If you want to become a White House aide on any particular issue, Sebastian Gorka has provided a roadmap. It doesn't include earning any real respect among your peers in the field (counterterrorism, in this case). Instead, you find an issue that plays on people's unfounded fears, like "Jihad!" Then you find a platform for your fringe ideas like he did at Breitbart, you frequent Fox News, and found a few organizations no one has heard of. Voila! Gorka did go the extra step of writing an NYT bestseller, Defeating Jihad: The Winnable War, but his work still isn’t taken seriously by experts in national security. Allegra Kirkland writes:
Some foreign policy and counterterrorism experts declined to speak to TPM on the record because of Gorka’s position in the new administration. But others characterized him as a peripheral figure whose hardline ideas about Islam and the threat posed by the Islamic State terror group place him firmly outside the mainstream.
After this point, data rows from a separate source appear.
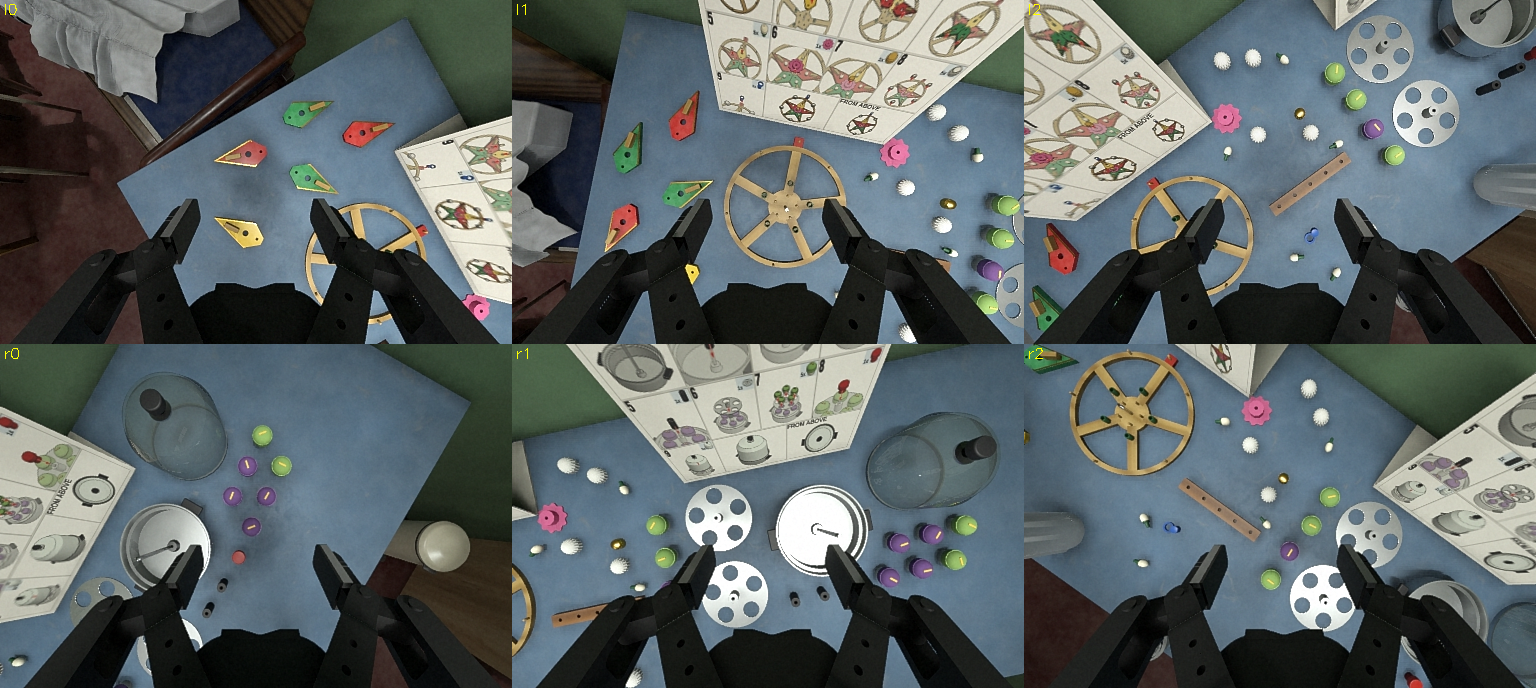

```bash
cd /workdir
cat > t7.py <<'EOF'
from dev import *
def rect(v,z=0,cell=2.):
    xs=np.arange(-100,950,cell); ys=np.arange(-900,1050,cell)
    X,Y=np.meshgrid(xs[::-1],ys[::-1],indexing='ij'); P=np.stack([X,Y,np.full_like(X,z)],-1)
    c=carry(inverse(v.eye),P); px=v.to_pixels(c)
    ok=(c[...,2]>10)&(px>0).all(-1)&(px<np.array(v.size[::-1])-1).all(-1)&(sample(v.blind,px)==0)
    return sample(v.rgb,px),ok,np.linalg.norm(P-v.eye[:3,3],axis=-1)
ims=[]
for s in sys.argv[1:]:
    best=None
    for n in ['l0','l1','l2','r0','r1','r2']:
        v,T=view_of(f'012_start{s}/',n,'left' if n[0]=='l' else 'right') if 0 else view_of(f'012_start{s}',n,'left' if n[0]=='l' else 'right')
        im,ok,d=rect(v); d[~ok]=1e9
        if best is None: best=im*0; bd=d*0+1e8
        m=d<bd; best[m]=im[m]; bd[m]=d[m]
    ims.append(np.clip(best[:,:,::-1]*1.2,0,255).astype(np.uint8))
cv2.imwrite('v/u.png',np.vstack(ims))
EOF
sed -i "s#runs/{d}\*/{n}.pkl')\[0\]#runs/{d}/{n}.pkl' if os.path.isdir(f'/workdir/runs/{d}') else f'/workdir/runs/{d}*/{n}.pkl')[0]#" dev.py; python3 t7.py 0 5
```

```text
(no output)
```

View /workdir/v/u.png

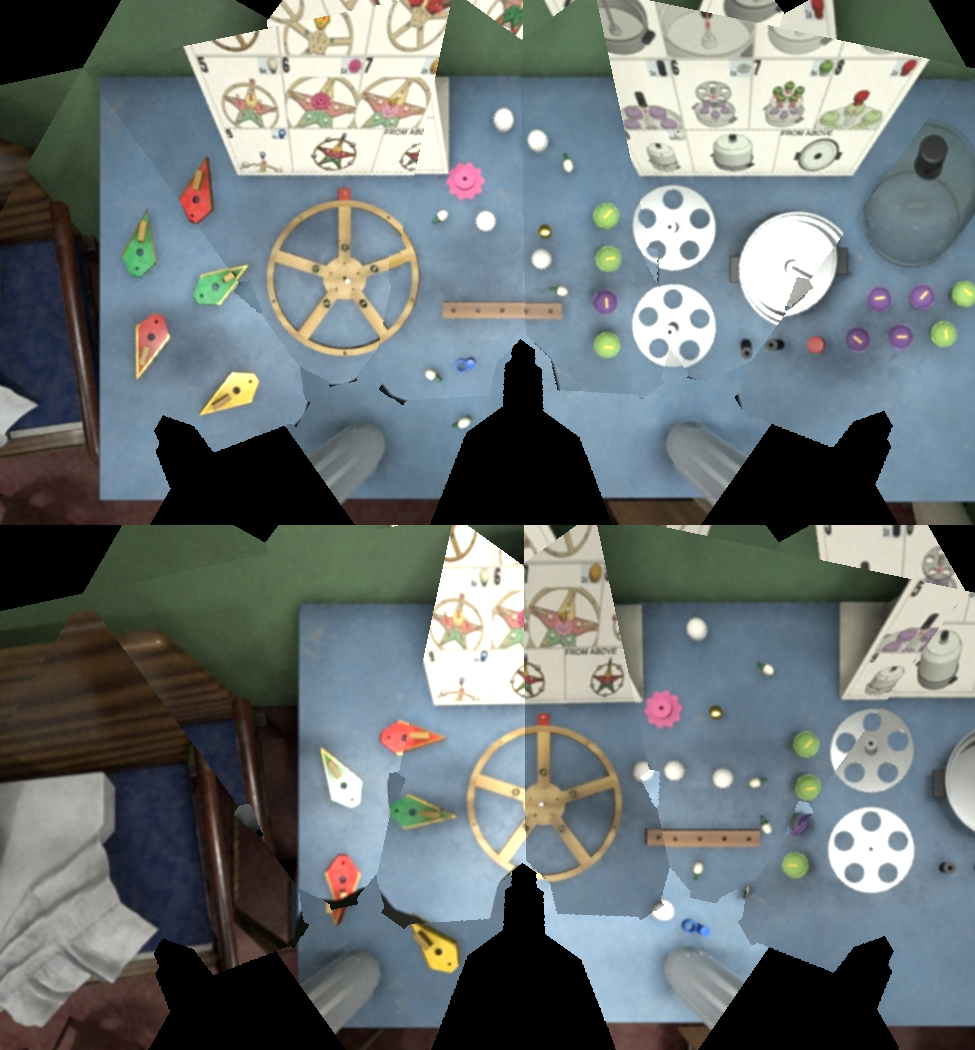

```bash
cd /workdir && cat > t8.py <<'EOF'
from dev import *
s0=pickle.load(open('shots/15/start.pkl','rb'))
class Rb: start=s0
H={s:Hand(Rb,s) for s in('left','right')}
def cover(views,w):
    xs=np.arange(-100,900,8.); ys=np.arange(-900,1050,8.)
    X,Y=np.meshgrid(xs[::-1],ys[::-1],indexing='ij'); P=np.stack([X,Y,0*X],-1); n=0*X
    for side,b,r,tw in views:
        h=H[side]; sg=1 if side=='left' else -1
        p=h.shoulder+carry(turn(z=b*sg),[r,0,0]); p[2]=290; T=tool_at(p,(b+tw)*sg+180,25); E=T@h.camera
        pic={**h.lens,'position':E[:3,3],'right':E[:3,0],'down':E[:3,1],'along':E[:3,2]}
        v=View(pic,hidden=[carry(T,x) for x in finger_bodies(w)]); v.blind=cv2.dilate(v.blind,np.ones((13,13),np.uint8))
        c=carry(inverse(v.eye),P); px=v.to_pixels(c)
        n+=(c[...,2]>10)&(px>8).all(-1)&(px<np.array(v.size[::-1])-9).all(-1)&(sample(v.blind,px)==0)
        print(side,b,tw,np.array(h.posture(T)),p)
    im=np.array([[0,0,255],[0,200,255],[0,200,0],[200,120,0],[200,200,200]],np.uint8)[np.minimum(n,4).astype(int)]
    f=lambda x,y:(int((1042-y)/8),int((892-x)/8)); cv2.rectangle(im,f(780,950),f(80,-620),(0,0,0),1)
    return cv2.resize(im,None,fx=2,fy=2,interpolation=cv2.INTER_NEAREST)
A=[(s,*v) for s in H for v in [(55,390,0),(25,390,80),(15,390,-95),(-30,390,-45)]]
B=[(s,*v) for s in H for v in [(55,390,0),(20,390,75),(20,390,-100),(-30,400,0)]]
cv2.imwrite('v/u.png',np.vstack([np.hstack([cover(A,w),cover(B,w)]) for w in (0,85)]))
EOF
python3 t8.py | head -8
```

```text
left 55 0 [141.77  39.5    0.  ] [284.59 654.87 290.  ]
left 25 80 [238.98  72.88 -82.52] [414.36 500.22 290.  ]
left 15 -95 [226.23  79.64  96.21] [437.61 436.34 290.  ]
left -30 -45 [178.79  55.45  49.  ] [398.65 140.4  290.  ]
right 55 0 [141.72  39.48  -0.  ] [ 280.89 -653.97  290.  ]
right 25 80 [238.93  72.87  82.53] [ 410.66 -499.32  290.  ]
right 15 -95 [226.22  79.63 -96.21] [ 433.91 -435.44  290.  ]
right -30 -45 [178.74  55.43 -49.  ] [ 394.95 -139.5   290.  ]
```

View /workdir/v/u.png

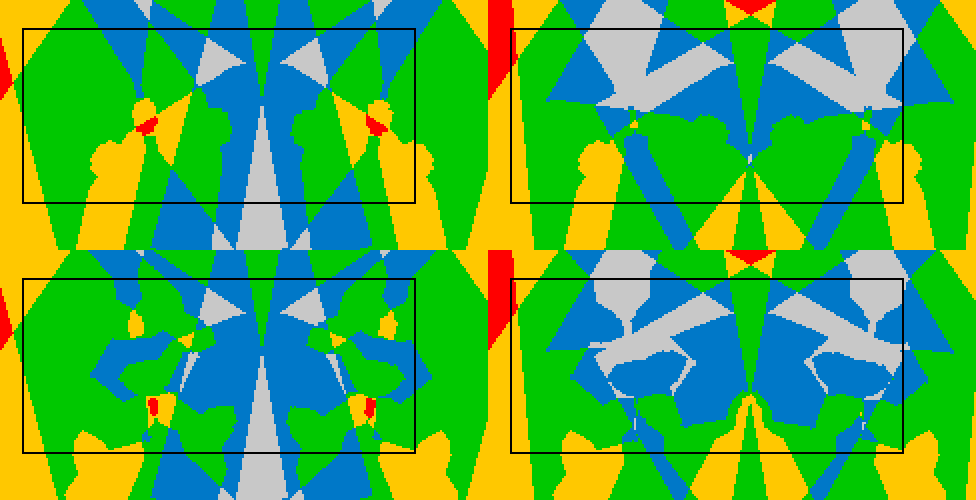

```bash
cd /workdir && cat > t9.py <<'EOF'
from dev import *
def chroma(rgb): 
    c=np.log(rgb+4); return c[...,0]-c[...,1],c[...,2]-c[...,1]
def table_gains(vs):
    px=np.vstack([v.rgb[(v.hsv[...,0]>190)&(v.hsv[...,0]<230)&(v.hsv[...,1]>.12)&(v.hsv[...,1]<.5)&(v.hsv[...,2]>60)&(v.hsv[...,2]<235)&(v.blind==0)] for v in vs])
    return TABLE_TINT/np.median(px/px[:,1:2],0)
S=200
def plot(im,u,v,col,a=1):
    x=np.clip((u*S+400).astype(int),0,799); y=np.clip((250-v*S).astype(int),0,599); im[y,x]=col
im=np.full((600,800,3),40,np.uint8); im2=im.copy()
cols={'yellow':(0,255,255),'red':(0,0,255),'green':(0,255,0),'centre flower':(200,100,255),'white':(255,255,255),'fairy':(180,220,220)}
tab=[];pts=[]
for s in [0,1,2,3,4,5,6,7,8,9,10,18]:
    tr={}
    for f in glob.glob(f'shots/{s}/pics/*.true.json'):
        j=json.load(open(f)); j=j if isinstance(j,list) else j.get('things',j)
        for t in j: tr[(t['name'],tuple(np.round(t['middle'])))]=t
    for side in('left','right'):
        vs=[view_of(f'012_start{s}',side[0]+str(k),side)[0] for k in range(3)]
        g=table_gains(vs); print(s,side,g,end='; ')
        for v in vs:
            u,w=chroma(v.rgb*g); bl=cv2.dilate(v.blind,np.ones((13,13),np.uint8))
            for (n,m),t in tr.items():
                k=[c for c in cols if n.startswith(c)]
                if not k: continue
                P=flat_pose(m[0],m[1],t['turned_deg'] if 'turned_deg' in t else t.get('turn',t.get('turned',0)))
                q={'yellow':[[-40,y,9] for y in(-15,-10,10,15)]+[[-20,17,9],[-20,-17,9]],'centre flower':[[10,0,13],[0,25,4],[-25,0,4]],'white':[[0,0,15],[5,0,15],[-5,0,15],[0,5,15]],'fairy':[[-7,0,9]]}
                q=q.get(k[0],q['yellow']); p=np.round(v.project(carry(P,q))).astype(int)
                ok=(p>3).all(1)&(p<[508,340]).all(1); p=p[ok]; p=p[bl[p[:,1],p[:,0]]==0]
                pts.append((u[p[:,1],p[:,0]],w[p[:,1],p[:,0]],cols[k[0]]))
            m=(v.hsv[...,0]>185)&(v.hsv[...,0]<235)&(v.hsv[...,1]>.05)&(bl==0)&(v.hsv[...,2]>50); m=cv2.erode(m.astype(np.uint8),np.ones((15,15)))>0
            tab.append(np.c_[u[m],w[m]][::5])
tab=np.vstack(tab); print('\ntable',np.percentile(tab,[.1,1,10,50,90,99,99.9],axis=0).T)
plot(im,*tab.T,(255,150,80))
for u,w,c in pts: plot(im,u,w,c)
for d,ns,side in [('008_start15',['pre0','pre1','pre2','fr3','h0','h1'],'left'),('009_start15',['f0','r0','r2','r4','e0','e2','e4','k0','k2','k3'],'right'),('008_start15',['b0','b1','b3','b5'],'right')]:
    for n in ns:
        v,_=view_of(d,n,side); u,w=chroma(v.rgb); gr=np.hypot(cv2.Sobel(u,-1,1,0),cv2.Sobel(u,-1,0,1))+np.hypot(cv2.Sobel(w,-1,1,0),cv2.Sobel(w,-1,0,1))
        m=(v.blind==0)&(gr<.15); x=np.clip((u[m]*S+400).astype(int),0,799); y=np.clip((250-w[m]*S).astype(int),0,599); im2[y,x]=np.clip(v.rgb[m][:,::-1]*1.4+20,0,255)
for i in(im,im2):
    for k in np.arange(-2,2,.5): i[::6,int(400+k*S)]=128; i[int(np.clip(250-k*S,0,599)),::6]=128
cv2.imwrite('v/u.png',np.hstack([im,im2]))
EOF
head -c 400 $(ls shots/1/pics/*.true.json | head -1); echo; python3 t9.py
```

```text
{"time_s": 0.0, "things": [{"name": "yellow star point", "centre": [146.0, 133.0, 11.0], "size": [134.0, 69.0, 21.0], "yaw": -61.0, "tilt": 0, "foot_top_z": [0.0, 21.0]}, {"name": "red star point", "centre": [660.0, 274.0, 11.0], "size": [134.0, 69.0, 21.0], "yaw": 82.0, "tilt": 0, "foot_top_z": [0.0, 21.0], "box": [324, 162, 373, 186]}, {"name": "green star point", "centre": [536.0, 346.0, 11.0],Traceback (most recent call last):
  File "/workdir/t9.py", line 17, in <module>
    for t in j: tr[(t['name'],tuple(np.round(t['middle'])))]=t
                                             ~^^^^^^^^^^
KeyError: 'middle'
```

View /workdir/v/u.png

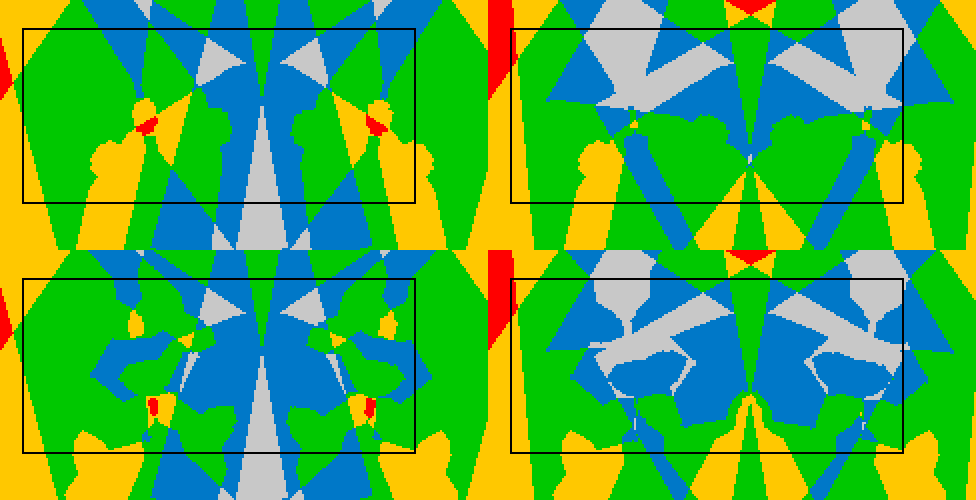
“I’d heard the name once or twice but he’s not a major figure in the field. He’s not someone whose work one needs to know to be conversant in these issues,” Stephen Biddle, an adjunct senior fellow for defense policy at the Council on Foreign Relations and professor of political science at George Washington University, told TPM.
Biddle added that Gorka is not “in the reasonable mainstream.” Omid Safi, director of Islamic Studies at Duke University, was much more biting in his assessment, labeling Gorka’s book “propaganda.”
“He opines on everything from the Koran to Mohamad to jihad to Islamic history to contemporary politics but does so in a way that is inaccurate, sloppy, superficial, bigoted and ideological,” Safi said.
Gorka used to appear regularly on the radio show of noted anti-Muslim conspiracy theorist Frank Gaffney.
Gaffney has heavily promoted the conspiracy theory that members of the Muslim Brotherhood have infiltrated the U.S. government and argued that the Council on American Islamic Relations, a civil rights group, is affiliated with terrorists.
Gorka has made the same arguments himself. He has also said that accepting Muslim refugees would be “national suicide” and that religious profiling of Muslims is a “synonym for common sense.”
But now he spends his days peddling Donald Trump's “foreign policy” and infamous Muslim ban. While he can't retract his book, he has conveniently taken down his personal website and that of a "think tank" he founded, Threat Knowledge Group.
"The Threat Knowledge Group has closed and its website will be offline until further notice," reads the site.
Who needs a website when you've got a seat at the White House and the pr*sident's ear?